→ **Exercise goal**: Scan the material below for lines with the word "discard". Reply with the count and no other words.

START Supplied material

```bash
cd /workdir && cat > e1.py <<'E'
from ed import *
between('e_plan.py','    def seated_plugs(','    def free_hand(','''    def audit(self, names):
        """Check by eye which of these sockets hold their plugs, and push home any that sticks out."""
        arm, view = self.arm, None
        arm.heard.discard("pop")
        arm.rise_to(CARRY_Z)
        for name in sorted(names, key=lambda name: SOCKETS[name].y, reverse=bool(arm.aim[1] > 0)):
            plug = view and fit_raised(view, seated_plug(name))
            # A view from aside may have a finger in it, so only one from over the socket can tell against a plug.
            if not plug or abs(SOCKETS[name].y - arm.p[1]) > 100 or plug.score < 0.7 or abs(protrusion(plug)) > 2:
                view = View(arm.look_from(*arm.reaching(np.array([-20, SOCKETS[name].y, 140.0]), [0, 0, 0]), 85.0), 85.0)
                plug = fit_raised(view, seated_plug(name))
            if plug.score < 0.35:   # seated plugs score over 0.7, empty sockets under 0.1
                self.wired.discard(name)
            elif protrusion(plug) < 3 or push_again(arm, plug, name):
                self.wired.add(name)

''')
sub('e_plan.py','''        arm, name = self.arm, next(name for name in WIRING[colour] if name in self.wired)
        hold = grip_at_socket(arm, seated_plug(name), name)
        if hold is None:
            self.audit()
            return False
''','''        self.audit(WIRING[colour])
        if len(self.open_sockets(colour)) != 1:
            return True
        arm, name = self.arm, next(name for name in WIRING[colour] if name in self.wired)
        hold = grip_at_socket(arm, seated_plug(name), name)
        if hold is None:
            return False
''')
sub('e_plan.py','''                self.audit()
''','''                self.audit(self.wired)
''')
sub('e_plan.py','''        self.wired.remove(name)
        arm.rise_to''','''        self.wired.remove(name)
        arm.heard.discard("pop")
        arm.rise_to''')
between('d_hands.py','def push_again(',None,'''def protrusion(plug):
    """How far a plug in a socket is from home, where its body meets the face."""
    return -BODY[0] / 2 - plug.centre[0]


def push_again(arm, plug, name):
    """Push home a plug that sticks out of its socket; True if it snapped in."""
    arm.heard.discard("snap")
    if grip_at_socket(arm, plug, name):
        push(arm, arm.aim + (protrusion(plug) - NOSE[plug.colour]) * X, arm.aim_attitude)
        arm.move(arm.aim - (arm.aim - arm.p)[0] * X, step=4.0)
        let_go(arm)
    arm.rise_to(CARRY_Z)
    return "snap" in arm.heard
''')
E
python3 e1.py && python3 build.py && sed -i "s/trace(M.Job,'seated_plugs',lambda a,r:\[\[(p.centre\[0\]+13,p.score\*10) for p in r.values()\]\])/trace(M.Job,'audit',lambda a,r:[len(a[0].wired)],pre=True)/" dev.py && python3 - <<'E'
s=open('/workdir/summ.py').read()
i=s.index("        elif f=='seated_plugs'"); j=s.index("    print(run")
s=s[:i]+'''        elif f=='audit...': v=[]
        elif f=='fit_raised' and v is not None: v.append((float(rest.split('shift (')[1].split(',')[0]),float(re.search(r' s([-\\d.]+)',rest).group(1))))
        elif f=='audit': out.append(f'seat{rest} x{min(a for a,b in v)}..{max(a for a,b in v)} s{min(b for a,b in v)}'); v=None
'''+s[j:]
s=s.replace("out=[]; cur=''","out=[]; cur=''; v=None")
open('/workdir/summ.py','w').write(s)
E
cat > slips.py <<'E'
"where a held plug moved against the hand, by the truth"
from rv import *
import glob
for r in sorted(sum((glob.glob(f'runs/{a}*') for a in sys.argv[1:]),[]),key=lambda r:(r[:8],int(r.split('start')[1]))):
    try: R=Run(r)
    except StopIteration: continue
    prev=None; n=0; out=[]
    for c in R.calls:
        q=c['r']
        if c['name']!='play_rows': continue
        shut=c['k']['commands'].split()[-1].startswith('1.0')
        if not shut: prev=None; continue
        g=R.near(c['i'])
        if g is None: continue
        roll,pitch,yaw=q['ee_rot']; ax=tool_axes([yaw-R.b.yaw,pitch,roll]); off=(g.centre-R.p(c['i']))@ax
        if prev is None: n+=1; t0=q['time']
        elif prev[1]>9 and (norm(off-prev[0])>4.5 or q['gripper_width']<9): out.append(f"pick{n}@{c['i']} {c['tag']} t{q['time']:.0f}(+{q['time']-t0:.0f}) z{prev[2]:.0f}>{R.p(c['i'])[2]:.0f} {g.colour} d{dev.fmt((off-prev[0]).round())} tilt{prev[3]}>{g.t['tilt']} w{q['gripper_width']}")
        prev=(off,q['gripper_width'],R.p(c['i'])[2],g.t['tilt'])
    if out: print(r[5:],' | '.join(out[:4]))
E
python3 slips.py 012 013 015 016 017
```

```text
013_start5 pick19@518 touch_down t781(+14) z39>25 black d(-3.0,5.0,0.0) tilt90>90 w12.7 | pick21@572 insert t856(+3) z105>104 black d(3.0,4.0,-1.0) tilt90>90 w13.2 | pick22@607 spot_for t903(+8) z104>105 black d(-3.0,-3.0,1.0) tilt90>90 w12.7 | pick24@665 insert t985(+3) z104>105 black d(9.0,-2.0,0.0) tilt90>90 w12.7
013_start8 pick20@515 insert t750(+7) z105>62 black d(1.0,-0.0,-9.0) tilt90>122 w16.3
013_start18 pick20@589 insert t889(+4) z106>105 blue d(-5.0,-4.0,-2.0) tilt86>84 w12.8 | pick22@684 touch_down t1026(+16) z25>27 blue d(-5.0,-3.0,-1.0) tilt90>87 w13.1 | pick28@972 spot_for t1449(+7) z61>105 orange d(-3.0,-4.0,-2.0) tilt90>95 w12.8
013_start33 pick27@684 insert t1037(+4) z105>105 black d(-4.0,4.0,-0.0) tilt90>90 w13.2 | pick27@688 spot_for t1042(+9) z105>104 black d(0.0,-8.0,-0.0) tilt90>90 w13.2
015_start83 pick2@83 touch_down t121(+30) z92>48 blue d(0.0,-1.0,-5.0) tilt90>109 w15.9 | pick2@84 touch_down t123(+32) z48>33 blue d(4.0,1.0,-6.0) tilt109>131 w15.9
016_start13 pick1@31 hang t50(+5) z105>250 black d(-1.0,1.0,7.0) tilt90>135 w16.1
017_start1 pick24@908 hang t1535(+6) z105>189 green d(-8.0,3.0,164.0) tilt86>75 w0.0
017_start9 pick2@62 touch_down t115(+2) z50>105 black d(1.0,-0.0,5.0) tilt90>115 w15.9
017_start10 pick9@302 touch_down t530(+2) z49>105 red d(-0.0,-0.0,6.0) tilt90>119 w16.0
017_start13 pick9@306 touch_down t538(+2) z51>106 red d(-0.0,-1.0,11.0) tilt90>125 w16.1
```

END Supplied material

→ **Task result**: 4